Estos estudios sobre los cometas y su influencia maligna en el mundo forman uno de los más interesantes capítulos de la historia del nacimiento de la ciencia moderna, ya que en ellos se mezcla la visión mítica del cosmos con la nueva visión científica. Son los documentos idóneos para estudiar el tránsito de la astrología judiciaria a la astronomía científica, o sea de la concepción medieval del cosmos a la nueva cosmología mecanicista del universo, que lograba su consagración en las dos últimas décadas del siglo XVII.

Así, abocados inicialmente al estudio de los primeros brotes científicos de la Nueva España, hubimos de pasar necesariamente a la ponderación del carácter moderno de dichos brotes y en consecuencia a su confrontación con la corriente europea que conducía dicha revolución científica.

De no ser por el cometa de 1680 no nos hubiéramos aventurado más allá. Pero este astro no sólo provocó un susto general, sino que también dio origen a una serie de tratados que, a la par que daban un paso definitivo en la teoría mecanicista del universo, socavaban las bases de la concepción religiosomedieval del mundo. El cometa en cuestión es una de las más evidentes manifestaciones de la influencia que tuvo la visión científica moderna del mundo sobre la visión religiosa.
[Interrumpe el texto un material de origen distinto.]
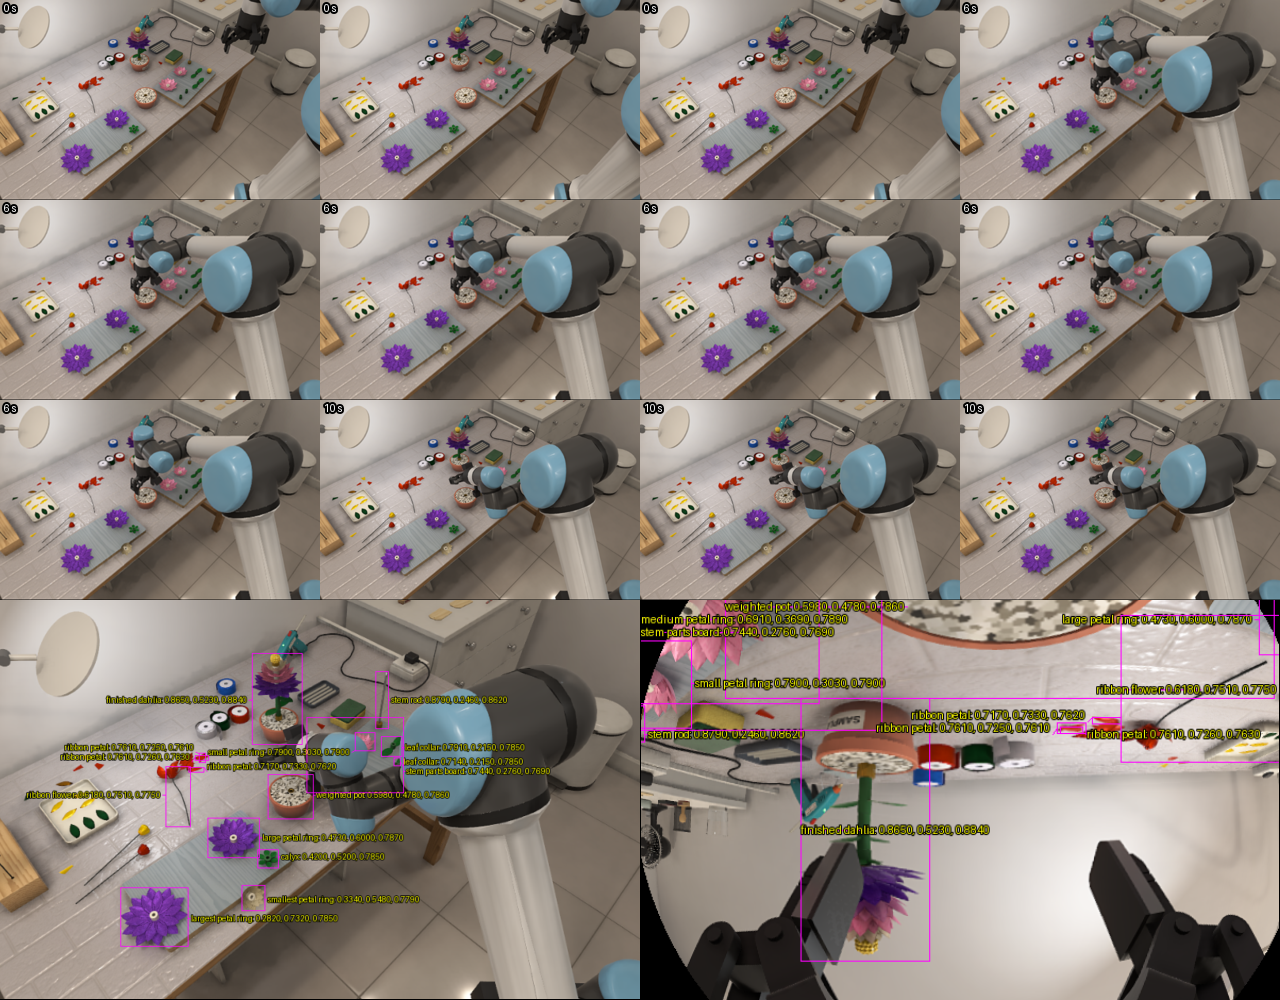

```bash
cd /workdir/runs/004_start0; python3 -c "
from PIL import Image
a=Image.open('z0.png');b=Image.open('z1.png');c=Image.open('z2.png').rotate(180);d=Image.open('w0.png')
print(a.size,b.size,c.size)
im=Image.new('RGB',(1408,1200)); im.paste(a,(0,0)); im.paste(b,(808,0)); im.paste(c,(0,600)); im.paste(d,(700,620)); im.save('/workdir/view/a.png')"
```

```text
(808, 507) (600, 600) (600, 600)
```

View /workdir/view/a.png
Esta coyuntura histórica nos proporcionó el material para el estudio de las consecuencias y de las repercusiones de la nueva cosmología en el terreno religioso novohispano y europeo.

Así, no sólo nos circunscribimos al estudio de los primeros síntomas de modernidad científica en nuestro país sino que hubimos de pasar al estudio de las ideas religiosas en México en el siglo XVII. Por ello el tema del presente trabajo es indivisible, ya que el enfoque de un solo aspecto, o el científico o el religioso, mutilaría lo que debe ser considerado sólo en conjunto, pues del mismo modo que no podemos prescindir de la astrología judiciaría en el estudio del nacimiento de la astronomía moderna, así no podemos entender la religión ilustrada del siglo XVII sin estudiar la desintegración de la cosmovisión cristiana.

Por último, es incuestionable que un trabajo de esta índole no puede restringir su enfoque al estudio particular de los autores novohispanos. En la historia de la ciencia, México no puede ser tomado como una isla, ni sus científicos vivieron al margen de las corrientes científicas de su época. Rompiendo con esa insularidad de los estudios de historia de las ideas en nuestro país, osamos introducir personajes de otras regiones. La confrontación es necesaria, pues las relaciones con otros autores extranjeros a la par que ponen de relieve los méritos de nuestros científicos, indican sus limitaciones. Además un regionalismo demasiado excluyente impediría incorporar a nuestro país al movimiento intelectual científico-religioso del siglo barroco.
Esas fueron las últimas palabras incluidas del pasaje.